Apeel works much like the skins and peels on many types of produce. Made from cellular material extracted from plants, the semipermeable film adheres to the outside of the avocado and slows the rate at which it loses water and carbon dioxide and absorbs oxygen.

Fresh produce spoils as it respires, which is why packers and distributors chill produce or spray it with coats of wax. Unlike wax, Apeel is designed to optimize water and oxygen exchange, boosting quality and shelf life, Rogers said.

Consumers won’t pay more for Apeel produce, he added, because retailers who use it save money by reducing their losses from spoilage.

“The way we’re set up, it’s more expensive for them not to use the product,” Rogers said.

Few dispute the notion that waste represents an enormous cost to the food industry. According to ReFED, the United States wastes roughly 63 million tons of food each year, 40 percent of that in grocery stores and restaurants. ReFED estimates that reducing fruit and vegetable waste would represent an $18.2 billion opportunity for retailers.

Extending shelf life, experts say, could also avoid wasting water and fertilizer on food that consumers will never eat.

“The opportunity for Apeel is in addressing the 42 percent of overall waste that’s fruits and vegetables,” said Chris Cochran, executive director of ReFED. “And that could be incredibly significant.”

Down the line, Apeel’s technology could have other benefits: improving the selection of fresh produce or reducing the need for refrigeration. The company has experimented with a film for tomatoes, which are typically picked and shipped long before ripeness to arrive fresh at stores. A longer shelf life could mean they remain on the vine, absorbing flavor and nutrients, far longer.

Apeel has received significant funding from the Bill and Melinda Gates Foundation to develop a film for cassava, a staple crop in Africa, and has tested a version for mangoes and bananas as part of a Rockefeller Foundation project in Eastern Kenya. Places such as Kenya lack reliable, refrigerated supply chains, which causes them to lose large portions of their harvests,  said Betty Kibaara, an associate director at the Rockefeller Foundation. Apeel can "greatly contribute" to reducing those losses, she added, which is why her organization has embraced it.

Apeel is currently awaiting regulatory approval in Nigeria and Kenya. Closer to home, Rogers said, Apeel will let farmers ship niche products — such as finger limes — to more distant and profitable markets.

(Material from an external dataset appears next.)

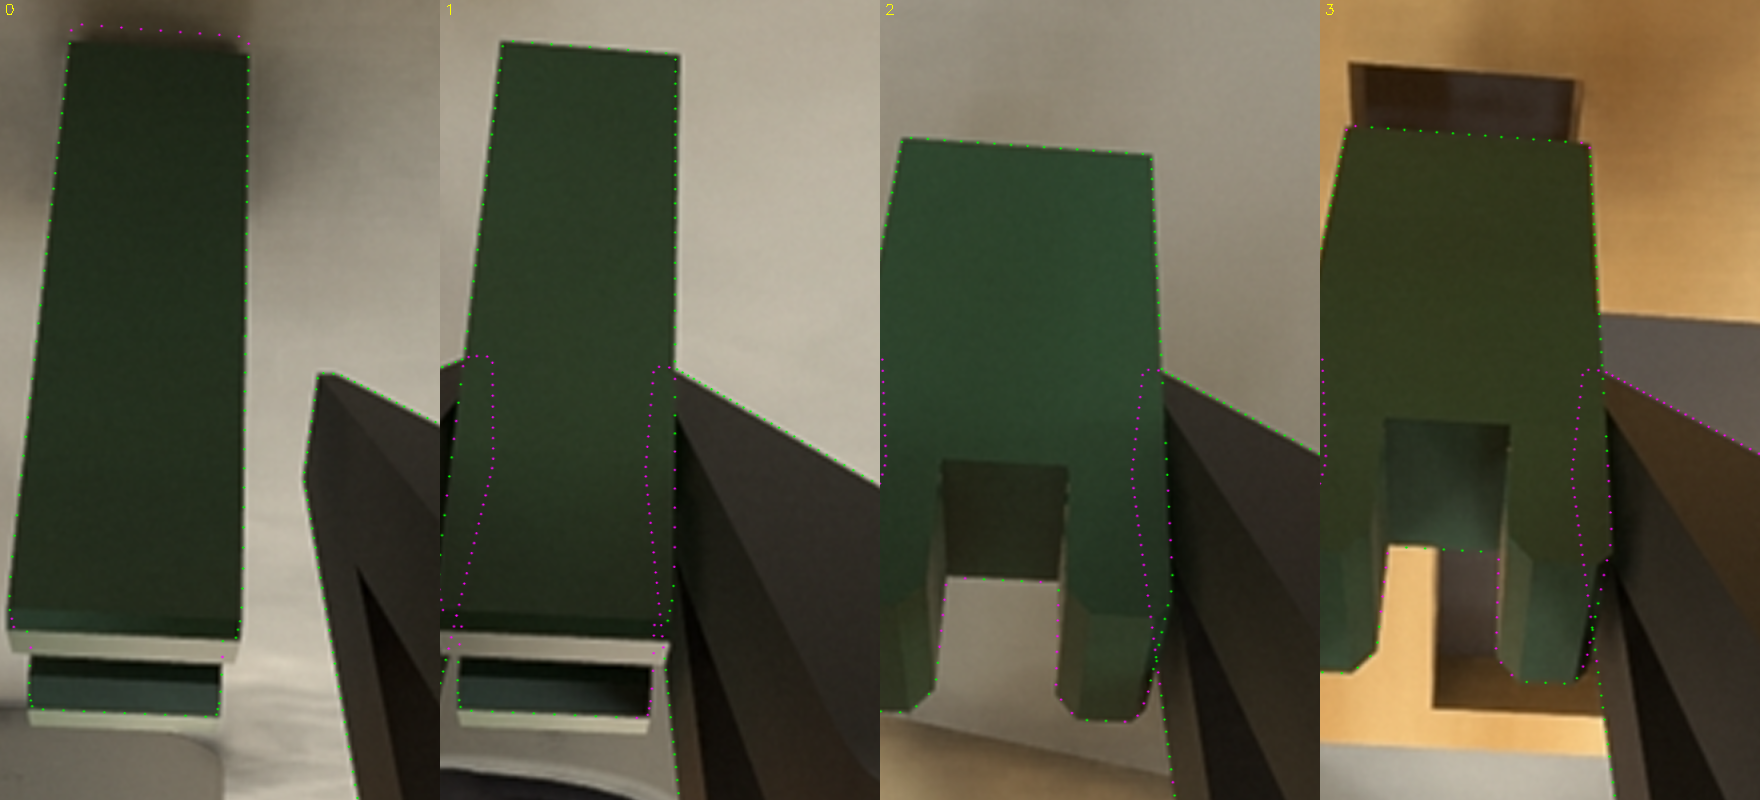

Experts said Apeel's promises have potential, even if it’s too early to evaluate them.

“I think we’ll have to wait and see if all these things pan out,” said Kathleen Merrigan, the head of the Food Institute at George Washington University and the former deputy secretary of agriculture under the Obama administration. “But we know that all Americans need to increase their fruit and vegetable intake. Anything that makes that supply chain more efficient and cost effective is great.”

For now, Apeel is focused on shipping its avocados to more stores — and expanding the range of fruits and vegetables that use its technology. Within the year, Rogers said, he hopes to have Apeel avocados in Costco stores nationally.

The company has also developed skins for strawberries, bananas, mangoes, peaches, pears, nectarines, green beans, citrus fruits and asparagus. It expects citrus and asparagus will be the next Apeel products on the market.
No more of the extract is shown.